Он долго не мог заснуть и все думал: «Что касается поручений, тут у меня совесть чиста. Стах и Секула не могут меня ни в чем упрекнуть, кроме мелких упущений, которые я с лихвой наверстал на площади Желязиой Брамы. Но получается все же нехорошо, — подумал он минуту спустя, — то поблажку себе даю, то подтягиваюсь. Есть кредит, значит можно малость подхалтурить, а потом опять подтянуться. Купля-продажа. Тут обманешь, там зубы заговоришь. Дешевка…»
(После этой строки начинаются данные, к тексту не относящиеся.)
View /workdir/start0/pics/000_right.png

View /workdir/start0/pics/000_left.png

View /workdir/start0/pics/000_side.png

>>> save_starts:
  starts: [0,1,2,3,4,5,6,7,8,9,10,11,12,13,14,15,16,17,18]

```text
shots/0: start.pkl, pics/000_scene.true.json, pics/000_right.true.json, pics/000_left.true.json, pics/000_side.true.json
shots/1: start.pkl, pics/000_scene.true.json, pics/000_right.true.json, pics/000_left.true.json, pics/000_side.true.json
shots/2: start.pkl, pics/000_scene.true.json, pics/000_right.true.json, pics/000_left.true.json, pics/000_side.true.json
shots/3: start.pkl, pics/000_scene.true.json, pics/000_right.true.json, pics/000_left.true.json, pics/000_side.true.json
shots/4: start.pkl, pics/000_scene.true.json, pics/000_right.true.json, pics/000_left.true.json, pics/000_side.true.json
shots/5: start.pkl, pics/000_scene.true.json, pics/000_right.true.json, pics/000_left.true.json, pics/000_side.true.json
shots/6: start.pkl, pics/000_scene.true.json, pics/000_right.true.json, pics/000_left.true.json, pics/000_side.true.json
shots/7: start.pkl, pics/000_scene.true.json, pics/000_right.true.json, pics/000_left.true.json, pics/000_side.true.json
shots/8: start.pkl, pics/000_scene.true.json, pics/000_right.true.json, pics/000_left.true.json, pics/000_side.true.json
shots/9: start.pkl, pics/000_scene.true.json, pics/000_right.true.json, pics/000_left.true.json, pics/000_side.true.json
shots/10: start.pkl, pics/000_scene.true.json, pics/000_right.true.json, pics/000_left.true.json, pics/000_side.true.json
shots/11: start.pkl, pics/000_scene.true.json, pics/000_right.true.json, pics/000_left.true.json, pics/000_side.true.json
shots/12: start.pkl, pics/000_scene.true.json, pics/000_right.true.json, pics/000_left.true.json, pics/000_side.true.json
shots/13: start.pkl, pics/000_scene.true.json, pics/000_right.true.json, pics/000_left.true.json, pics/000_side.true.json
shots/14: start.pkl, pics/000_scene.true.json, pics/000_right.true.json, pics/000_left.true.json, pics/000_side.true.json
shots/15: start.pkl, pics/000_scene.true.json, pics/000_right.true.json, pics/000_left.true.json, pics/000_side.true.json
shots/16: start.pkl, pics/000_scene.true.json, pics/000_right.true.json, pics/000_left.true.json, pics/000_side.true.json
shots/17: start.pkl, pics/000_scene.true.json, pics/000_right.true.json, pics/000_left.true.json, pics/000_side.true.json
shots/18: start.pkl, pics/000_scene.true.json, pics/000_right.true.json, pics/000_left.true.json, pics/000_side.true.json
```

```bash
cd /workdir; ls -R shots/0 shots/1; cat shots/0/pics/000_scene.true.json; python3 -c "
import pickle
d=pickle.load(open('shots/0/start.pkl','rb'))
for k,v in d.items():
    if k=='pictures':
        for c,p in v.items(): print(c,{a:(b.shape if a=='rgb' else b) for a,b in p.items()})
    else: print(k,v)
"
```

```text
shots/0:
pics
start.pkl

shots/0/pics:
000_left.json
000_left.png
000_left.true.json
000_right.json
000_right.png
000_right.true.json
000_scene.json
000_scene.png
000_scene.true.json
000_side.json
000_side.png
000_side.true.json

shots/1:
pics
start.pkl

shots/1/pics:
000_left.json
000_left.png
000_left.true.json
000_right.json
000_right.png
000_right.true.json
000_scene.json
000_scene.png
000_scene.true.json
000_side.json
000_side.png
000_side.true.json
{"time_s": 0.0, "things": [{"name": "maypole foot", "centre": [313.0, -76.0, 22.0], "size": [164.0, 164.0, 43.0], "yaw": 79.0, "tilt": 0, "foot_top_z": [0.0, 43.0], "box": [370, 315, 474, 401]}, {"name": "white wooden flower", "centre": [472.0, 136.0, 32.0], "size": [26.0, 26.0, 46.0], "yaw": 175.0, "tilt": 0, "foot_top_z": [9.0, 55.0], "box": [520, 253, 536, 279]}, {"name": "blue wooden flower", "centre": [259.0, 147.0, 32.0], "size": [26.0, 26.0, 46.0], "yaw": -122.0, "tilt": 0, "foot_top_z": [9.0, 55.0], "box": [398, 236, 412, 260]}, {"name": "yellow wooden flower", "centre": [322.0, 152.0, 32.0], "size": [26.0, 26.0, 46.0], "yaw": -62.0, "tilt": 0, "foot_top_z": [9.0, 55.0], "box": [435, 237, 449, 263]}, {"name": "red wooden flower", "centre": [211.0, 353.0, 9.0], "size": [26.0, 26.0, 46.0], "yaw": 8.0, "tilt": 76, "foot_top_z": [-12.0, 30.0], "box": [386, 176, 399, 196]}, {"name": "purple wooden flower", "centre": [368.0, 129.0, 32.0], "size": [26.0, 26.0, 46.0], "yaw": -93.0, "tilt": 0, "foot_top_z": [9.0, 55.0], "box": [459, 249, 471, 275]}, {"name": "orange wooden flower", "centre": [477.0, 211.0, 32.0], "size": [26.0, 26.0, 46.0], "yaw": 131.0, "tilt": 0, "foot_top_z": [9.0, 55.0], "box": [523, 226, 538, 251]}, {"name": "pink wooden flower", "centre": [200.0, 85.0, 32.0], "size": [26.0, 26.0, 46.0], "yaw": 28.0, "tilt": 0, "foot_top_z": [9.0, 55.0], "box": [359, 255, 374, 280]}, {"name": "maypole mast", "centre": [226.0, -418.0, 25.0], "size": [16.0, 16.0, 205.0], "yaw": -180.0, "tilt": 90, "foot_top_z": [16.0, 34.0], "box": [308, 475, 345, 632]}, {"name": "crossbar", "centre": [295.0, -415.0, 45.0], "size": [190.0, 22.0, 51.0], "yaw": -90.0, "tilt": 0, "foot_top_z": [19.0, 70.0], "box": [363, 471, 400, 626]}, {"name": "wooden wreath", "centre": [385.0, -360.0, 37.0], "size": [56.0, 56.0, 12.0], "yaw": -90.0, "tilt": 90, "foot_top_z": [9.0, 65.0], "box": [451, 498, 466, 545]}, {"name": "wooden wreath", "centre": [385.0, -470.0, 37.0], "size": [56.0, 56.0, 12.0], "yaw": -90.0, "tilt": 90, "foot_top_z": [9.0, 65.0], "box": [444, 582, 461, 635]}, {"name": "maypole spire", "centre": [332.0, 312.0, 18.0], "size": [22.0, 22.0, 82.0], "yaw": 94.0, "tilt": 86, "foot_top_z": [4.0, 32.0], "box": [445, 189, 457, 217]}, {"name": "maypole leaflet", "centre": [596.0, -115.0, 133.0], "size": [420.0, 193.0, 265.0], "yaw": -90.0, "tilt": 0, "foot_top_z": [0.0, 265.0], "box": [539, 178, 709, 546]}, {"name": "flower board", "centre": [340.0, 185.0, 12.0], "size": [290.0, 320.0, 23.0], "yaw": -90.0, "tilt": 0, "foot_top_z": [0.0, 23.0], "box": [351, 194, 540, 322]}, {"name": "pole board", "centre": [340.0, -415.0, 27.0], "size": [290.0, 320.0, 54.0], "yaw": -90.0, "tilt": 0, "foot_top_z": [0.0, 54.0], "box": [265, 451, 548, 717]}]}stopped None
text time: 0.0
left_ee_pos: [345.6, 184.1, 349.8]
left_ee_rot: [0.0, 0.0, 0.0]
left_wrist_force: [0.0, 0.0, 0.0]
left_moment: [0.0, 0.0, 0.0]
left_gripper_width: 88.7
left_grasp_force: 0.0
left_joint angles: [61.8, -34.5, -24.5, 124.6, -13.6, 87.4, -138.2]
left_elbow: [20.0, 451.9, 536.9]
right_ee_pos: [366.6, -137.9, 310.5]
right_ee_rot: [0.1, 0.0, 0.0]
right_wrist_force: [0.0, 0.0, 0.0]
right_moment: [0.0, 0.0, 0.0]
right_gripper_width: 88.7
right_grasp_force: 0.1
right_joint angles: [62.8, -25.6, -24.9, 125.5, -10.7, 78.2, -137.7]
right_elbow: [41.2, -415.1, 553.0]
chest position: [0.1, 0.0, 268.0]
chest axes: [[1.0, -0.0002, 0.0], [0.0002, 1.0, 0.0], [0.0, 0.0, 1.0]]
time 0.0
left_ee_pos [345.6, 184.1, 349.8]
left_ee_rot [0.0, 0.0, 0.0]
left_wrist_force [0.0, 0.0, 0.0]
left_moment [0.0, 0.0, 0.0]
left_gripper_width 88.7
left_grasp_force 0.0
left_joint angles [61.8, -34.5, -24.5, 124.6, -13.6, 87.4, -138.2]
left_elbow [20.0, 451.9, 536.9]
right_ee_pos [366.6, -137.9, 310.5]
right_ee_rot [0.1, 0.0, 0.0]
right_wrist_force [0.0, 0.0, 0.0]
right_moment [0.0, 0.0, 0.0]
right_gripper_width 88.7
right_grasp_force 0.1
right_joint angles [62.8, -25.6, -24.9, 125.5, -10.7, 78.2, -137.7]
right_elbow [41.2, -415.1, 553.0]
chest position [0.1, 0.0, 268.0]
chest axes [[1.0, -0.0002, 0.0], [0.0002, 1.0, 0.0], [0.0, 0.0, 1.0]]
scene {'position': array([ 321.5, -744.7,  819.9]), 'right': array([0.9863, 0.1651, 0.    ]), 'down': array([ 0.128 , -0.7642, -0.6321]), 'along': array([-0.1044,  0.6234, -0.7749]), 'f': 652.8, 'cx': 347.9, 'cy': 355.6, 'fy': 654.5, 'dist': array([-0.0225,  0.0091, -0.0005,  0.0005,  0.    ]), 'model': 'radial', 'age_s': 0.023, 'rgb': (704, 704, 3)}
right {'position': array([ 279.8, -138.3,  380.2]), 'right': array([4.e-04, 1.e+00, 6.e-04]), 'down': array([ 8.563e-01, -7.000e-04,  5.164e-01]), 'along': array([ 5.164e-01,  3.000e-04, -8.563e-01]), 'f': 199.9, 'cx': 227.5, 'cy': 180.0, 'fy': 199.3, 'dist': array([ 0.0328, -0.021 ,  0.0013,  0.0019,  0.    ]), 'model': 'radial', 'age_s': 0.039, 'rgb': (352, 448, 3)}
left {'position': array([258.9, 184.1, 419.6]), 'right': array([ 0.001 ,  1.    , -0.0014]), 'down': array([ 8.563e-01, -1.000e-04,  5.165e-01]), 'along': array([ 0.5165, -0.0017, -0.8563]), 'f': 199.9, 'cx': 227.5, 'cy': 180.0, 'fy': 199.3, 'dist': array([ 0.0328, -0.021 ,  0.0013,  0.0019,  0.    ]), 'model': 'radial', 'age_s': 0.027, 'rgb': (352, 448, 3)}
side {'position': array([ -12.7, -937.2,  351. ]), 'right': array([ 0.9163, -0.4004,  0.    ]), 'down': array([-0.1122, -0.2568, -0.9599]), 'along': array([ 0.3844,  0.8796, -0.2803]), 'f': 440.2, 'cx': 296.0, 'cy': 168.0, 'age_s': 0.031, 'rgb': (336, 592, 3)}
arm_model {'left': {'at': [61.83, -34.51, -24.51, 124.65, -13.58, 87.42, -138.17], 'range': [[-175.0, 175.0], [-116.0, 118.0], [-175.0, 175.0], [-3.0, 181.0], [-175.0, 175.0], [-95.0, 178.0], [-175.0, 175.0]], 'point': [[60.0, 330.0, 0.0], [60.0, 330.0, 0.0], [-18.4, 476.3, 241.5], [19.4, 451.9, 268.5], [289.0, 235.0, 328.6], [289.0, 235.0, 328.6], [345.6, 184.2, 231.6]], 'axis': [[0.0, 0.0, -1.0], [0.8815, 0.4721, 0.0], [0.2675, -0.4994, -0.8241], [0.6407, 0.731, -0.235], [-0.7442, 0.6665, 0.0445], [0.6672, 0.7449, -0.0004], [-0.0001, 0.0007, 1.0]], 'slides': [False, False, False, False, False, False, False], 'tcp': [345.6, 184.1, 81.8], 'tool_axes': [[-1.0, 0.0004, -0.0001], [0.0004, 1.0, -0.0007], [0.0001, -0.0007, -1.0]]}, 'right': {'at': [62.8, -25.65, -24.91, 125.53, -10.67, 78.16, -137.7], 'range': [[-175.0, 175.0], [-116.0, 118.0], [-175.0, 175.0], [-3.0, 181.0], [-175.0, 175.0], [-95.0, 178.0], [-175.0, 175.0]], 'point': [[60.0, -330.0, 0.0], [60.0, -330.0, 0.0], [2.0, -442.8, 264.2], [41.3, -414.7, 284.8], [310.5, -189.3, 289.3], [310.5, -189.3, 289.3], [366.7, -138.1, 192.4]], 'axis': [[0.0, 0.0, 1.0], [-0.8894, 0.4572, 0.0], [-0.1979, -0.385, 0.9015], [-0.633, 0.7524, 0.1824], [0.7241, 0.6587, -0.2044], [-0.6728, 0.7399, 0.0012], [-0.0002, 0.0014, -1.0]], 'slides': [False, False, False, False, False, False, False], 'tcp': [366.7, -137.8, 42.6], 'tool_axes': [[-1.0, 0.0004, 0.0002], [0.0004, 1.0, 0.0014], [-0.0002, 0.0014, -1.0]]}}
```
Два дня спустя, в субботу, Владек был ранен выстрелом в голову. Он и его товарищ Тристан, с продырявленным легким, лежали в Мальтийском госпитале; в истории болезни диагноз был вымышленный. Анна-Мария, в меру своих конспиративных возможностей, ухаживала за ними. У Тристана под шапкой волос, похожих на гроздья винограда, было белое лицо молодого патриция. Он страдал эстетично в противоположность Владеку, который то изнемогал от рвоты, то бредил. «Поручик Пума, вы и любовь к родине — понятия несовместимые, — кричал он. — Жить, Ирка, жить… — бормотал он через минуту, принимая Анну-Марию за одну из девушек, обитающих в руинах. — Что за шум?..»
Анна-Мария мягкой ладонью закрывала ему рот. Она никому не рассказывала, о чем он бредит. Доктор говорил, что бред — хороший симптом, значит, рана не очень опасная.
XXV
— Нужны девушки и фотоаппарат, — сказал в обеденный перерыв Стах.
Они сидели на ящике с песком для тушения пожара, прислонившись к теплой стене сарая, и с наслаждением грели голые спины. Один из складских сараев разобрали, уничтожив обиталище крыс и сороконожек. На этом месте «третий» Берг ставил одноэтажное кирпичное здание нового столярного цеха. В то время немцы запретили всякое строительство, кроме военного; строились бомбоубежища и оборонительные укрепления — все, что служило не людям, а войне. Но для «третьего» Берга это было не препятствие. Он умел, где нужно, ввернуть словечко об опасности пожара в старых деревянных помещениях, говорил, убеждал, подкрепляя свои доводы умеренными взятками. Жена его, дебелая и пузатая, словно мешок с мукой, заведовала фабричной столовой. Она смотрела на свои обязанности как на средство похудеть. А муж говорил, что сейчас так принято. И она верила ему, потому что в последнее время Эрих часто оказывался прав. Наблюдая за его энергичной деятельностью, она переживала возрождение любви и, как добрая жена, помогала ему, принимая нужных людей. А те удивлялись, как она сумела сохранить такое безупречное произношение, прожив столько лет на чужбине. Оберштурмфюрер Хиршберг заявил: «Вот истинно немецкая женщина! Кто, поговорив с вами, посмеет усомниться в нашем праве владычествовать над вымирающими народами? Мы — монолит, а вы — кристаллический осколок этого монолита, сверкающий в болоте варварства».
Она прошла мимо сидящих на ящике парней. Сняв белоснежный фартук, она семенила по двору. Казалось, ее платье из натурального шелка, контрабандой доставленного из варшавского гетто, вот-вот лопнет по швам. Здоровенный зад мешал ей протиснуться между штабелями досок и ящиками с известью. Она осторожно ставила свои слоновьи ступни: на левой ноге у нее был надет эластичный чулок.